Thursday, July 26, 2012

Italian Mama

I was just posting to my cousin Antonio's Facebook wall, and thinking about family and connections and celebrations.  Tonio's mother is my "Aunt Anne" who is really my mom's cousin, so we're second cousins but being Italian, we just say "cousins".  In our family, you wouldn't get introduced as, say "this is my mother's cousin's stepdaughter" which is who one of my "cousins" actually is!  When you're in, you're in.

It's funny, I'm only 1/4 Italian, which thins down to only 1/8 in Lauren's blood, but if you ask her what her cultural background is, she 'll proudly say "I'm Italian!" because it's the most fun part.   It's the side that throws big elaborate meals with her favorite cheeses and pestos and lots of laughter and grown-ups drinking wine and talking in big boisterous voices with lots of hand gestures.


Lauren's Nonna's Nonna came from Italy.  The family recipes we make the most are from that side.  My great-grandparents came here over 100 years ago but they're the most recent immigrants in our lineage.  We still have cousins that live in Parma,  we visit and correspond with them.  There is a town named after the family (or the family was named after the town, we're not sure!)  I've been there twice and I've been welcomed into their home both times.  Lauren longs to "go back".  (She was there in utero.)

We have food words we use from Parmigiana (the dialect my great-grandparents spoke).  We say "boo fa" which means to blow on something when it's too hot, and "poo cha" which means to dip the bread in the olive oil.  We have a song in Parmigiana that my grandmother used to rub my eyes and sing to me, about the rain.  I've never seen any of this written down.  I don't know how to spell the words.  Our traditional foods for the holidays are (to me) much more interesting than "American" fare.  Lasagna at Easter, not ham.  About 10 different kinds of antipasti.  And all of those desserts, would make my mouth water just to type about!
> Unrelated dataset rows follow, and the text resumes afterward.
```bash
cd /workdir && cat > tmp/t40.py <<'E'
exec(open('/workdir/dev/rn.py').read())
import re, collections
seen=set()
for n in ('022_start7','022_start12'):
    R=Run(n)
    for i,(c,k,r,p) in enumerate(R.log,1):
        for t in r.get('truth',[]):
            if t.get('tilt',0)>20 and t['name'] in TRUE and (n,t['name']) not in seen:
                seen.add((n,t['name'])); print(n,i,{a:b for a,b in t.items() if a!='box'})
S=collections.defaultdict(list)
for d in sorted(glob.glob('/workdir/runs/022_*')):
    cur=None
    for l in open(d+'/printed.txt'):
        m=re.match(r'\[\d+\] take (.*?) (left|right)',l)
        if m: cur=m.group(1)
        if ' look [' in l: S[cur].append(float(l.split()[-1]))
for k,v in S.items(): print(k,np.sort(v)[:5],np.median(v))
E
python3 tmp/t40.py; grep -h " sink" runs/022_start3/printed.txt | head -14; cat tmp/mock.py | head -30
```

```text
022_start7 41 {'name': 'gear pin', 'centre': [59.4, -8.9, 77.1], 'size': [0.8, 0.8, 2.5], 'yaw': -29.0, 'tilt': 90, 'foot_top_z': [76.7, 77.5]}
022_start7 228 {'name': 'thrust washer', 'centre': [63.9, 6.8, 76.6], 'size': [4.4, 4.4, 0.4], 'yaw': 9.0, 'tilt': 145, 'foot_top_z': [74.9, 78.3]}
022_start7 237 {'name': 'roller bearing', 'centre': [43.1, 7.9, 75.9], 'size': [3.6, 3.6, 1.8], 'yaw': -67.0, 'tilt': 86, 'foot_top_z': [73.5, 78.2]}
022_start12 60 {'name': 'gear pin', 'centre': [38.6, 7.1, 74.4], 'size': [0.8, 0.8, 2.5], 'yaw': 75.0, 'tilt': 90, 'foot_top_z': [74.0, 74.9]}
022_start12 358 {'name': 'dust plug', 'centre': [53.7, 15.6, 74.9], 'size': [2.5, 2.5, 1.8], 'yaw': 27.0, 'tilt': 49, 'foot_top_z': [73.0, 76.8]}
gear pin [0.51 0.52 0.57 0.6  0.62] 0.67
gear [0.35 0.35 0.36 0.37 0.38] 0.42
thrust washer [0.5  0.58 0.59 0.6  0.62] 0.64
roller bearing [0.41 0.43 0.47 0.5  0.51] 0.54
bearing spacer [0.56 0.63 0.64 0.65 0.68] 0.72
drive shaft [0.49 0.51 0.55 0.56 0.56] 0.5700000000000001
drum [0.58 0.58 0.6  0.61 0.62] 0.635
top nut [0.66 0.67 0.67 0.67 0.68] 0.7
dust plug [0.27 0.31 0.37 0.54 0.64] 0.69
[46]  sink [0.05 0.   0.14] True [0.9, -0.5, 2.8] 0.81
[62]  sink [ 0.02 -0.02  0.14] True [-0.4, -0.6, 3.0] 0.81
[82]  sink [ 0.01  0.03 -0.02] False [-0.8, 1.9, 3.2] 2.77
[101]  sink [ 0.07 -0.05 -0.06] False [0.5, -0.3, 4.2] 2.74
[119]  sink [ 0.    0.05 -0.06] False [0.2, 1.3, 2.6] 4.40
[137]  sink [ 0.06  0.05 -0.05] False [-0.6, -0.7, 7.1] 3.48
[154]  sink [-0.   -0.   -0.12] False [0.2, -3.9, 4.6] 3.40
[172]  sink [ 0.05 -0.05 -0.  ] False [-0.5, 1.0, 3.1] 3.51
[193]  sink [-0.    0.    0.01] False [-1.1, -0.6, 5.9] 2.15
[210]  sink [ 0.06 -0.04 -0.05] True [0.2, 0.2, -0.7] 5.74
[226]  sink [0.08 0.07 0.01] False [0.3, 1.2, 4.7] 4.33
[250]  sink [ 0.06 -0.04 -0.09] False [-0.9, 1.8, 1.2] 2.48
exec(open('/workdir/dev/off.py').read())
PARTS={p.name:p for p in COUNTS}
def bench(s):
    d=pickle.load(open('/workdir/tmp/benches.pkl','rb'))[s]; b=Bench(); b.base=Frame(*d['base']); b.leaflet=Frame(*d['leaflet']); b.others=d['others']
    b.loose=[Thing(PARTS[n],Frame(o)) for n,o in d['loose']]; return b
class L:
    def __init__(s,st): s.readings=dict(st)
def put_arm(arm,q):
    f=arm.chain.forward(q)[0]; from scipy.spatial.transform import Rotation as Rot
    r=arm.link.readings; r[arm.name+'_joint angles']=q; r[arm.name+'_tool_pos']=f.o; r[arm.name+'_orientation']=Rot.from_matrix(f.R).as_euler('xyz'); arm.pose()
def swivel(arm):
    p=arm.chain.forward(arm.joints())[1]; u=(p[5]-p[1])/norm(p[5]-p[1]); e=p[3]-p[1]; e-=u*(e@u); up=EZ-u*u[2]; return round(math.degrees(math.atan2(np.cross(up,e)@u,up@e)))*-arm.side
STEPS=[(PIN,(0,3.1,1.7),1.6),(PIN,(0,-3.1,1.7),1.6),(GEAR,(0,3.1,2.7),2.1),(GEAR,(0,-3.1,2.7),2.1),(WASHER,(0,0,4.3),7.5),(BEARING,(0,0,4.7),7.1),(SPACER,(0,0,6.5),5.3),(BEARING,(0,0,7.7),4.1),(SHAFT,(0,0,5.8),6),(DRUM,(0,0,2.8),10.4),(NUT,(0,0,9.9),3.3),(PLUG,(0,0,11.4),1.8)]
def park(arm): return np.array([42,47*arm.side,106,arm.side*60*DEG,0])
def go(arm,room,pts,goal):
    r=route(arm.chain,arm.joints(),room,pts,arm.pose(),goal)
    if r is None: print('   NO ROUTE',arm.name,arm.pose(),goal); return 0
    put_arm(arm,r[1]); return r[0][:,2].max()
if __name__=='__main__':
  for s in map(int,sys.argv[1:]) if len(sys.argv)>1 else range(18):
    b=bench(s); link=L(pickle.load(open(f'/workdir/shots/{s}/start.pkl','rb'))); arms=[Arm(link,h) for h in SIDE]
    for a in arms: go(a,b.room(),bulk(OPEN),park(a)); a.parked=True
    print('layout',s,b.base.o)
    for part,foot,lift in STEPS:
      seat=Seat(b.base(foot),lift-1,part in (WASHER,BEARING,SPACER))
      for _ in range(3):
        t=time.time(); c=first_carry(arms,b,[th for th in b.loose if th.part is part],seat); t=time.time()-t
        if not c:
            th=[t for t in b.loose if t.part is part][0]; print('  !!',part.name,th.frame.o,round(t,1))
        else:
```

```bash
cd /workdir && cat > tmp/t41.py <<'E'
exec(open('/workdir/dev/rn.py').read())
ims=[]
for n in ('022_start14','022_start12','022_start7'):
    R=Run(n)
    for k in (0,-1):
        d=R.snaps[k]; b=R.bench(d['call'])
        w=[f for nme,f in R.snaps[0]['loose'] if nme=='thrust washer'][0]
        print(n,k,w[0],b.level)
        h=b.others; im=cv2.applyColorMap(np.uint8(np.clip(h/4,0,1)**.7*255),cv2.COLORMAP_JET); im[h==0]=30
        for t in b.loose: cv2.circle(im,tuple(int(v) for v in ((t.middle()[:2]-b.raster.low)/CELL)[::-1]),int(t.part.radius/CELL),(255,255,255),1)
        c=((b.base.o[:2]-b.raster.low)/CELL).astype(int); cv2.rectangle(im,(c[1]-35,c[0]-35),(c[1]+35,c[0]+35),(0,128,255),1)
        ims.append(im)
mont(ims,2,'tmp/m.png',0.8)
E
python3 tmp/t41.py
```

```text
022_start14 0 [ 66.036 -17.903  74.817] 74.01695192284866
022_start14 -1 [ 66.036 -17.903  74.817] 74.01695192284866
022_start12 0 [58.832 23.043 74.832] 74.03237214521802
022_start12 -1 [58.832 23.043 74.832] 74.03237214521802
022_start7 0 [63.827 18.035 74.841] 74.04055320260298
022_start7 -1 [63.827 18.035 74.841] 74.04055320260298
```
If you have an Italian mama, you never go hungry.  Italian mamas love to see chubby little babies and love to kiss cheeks.  I've got a lot of (especially male) grown up cousins who still live at home.  Or bring piles of laundry to their mamas on weekends.

I never thought I would turn into one, but now when I look at those little chubby cheeks and KISS them and KISS them, I think  "Lauren, William, you can still live with me when you're thirty, that's just fine!  Mangia!"